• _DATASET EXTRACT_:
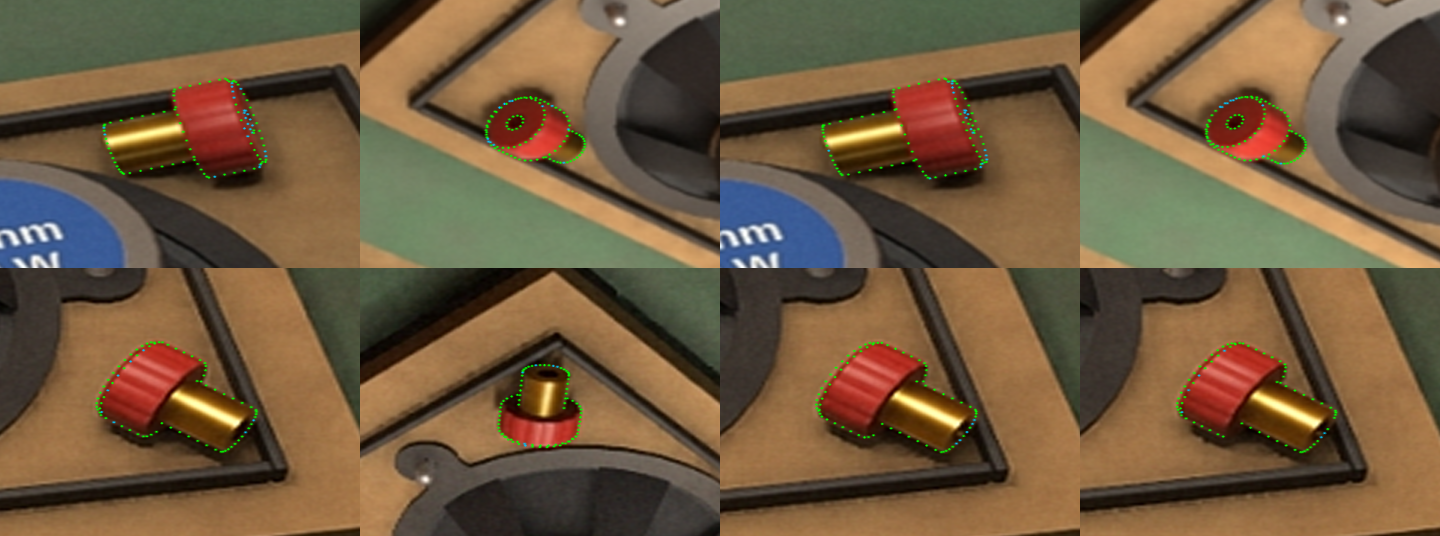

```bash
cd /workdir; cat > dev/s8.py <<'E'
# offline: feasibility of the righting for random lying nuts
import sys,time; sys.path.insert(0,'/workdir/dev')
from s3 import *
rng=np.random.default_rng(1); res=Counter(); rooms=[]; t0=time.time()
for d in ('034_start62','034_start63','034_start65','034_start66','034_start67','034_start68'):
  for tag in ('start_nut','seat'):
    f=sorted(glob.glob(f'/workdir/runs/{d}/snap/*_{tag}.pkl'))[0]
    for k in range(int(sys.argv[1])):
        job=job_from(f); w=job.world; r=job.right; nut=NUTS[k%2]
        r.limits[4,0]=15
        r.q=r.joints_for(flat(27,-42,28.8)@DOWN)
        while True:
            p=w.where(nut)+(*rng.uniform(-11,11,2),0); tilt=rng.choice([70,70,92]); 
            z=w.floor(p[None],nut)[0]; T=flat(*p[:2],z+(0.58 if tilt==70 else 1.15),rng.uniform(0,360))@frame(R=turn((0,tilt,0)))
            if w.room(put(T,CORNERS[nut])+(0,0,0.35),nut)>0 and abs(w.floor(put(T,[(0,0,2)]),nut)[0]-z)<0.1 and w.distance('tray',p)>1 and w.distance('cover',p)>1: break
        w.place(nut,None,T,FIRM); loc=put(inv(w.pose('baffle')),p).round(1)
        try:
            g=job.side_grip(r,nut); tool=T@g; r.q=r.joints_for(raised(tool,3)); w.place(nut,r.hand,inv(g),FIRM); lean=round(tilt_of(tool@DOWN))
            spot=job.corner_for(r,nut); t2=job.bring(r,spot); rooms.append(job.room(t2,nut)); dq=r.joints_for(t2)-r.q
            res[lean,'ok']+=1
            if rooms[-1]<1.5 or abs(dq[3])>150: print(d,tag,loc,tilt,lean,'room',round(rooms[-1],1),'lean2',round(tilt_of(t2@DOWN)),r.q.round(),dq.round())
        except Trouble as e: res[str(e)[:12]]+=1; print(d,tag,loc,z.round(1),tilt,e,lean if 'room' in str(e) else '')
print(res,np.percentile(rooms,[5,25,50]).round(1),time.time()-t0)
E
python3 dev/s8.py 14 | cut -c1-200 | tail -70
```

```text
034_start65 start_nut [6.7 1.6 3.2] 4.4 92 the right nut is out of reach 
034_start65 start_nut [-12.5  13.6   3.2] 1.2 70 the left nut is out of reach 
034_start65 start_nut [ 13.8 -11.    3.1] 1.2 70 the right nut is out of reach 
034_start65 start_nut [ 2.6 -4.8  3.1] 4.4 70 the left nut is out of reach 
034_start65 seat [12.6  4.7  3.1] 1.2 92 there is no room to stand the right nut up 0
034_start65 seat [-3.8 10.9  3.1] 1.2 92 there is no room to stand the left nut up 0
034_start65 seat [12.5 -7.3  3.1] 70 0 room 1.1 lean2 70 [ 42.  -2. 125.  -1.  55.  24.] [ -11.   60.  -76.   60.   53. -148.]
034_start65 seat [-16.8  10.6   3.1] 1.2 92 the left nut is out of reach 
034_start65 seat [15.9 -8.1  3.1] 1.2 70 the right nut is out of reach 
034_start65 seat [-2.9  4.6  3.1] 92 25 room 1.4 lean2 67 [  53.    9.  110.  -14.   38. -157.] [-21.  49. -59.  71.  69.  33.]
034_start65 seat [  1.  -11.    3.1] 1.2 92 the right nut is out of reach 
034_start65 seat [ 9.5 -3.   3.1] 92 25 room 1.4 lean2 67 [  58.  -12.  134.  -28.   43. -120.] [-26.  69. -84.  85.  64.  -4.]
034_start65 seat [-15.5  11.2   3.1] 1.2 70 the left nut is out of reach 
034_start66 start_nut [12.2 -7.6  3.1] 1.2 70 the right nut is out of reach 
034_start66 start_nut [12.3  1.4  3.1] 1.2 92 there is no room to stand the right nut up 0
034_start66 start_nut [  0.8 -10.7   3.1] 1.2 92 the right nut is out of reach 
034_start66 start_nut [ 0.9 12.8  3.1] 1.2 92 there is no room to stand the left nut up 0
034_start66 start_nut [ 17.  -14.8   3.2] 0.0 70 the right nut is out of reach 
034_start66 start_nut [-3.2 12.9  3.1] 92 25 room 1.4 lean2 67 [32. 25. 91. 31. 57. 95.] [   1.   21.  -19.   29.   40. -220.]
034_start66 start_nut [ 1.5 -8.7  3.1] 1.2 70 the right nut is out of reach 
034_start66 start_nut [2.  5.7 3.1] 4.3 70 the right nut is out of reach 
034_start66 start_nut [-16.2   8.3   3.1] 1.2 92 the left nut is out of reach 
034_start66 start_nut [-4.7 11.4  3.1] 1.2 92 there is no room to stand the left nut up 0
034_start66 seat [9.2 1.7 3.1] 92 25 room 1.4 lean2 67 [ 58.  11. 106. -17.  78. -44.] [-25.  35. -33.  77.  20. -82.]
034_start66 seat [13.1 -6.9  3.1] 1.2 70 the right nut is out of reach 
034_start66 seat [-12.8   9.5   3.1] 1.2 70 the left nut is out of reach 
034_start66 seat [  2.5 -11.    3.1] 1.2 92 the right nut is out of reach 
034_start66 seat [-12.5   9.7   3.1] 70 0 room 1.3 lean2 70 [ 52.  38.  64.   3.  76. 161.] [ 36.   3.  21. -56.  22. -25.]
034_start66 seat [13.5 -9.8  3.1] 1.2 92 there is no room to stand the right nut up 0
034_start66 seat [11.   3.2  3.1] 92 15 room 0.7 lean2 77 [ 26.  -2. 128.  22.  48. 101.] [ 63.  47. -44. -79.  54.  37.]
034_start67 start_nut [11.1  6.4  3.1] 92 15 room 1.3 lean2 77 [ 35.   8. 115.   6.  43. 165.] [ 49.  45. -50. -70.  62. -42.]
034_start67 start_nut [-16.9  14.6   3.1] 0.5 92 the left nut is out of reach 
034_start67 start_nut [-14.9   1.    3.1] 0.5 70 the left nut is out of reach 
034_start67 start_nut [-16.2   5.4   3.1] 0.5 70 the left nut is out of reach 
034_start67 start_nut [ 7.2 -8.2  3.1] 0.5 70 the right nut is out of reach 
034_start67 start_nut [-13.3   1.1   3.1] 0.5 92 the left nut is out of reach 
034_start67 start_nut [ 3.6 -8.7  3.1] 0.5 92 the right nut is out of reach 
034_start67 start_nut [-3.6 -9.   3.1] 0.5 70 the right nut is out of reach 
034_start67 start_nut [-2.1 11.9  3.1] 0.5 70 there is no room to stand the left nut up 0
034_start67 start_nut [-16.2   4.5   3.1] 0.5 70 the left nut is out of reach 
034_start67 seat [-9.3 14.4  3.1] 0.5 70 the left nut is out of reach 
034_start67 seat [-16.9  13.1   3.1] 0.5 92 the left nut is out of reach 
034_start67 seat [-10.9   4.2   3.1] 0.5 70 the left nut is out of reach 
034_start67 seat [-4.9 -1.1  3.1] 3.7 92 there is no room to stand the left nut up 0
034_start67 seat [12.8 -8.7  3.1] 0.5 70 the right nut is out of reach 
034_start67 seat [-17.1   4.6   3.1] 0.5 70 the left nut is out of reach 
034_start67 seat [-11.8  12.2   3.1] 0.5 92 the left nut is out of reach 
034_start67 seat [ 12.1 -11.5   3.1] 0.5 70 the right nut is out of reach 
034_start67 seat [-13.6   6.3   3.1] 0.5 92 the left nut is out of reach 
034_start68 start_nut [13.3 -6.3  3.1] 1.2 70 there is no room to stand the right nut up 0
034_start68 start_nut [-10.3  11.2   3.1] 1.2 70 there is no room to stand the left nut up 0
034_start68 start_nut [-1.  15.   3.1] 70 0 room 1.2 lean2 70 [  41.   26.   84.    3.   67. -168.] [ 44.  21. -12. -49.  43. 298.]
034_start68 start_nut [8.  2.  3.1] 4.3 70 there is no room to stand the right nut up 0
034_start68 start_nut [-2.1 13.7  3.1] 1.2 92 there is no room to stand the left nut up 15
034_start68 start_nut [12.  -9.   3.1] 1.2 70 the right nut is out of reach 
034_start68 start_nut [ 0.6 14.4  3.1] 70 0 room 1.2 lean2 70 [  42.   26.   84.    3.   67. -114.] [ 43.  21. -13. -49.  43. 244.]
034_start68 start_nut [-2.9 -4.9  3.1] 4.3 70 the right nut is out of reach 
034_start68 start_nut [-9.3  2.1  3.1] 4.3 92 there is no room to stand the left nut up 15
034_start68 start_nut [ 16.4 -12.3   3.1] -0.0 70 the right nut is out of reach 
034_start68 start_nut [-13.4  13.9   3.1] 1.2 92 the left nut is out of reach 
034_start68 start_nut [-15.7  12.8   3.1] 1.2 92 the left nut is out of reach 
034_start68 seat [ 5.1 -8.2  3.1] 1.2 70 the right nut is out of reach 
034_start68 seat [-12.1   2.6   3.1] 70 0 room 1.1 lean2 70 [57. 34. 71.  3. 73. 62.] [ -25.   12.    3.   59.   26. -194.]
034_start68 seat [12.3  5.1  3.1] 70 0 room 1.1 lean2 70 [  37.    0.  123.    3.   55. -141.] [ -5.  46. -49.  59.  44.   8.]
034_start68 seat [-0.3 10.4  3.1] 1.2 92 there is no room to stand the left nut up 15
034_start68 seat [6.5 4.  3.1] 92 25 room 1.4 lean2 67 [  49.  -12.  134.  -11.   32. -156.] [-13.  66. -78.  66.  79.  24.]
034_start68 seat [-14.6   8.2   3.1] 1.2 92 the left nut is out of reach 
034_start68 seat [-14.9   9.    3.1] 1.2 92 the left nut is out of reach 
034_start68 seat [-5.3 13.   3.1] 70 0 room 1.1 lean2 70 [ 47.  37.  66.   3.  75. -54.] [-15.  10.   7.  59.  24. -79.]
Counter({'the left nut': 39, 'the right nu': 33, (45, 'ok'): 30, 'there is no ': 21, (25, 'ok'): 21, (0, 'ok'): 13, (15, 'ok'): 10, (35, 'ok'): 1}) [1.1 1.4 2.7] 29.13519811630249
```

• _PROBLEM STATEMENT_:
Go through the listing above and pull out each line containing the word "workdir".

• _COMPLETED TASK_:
cd /workdir; cat > dev/s8.py <<'E'
import sys,time; sys.path.insert(0,'/workdir/dev')
    f=sorted(glob.glob(f'/workdir/runs/{d}/snap/*_{tag}.pkl'))[0]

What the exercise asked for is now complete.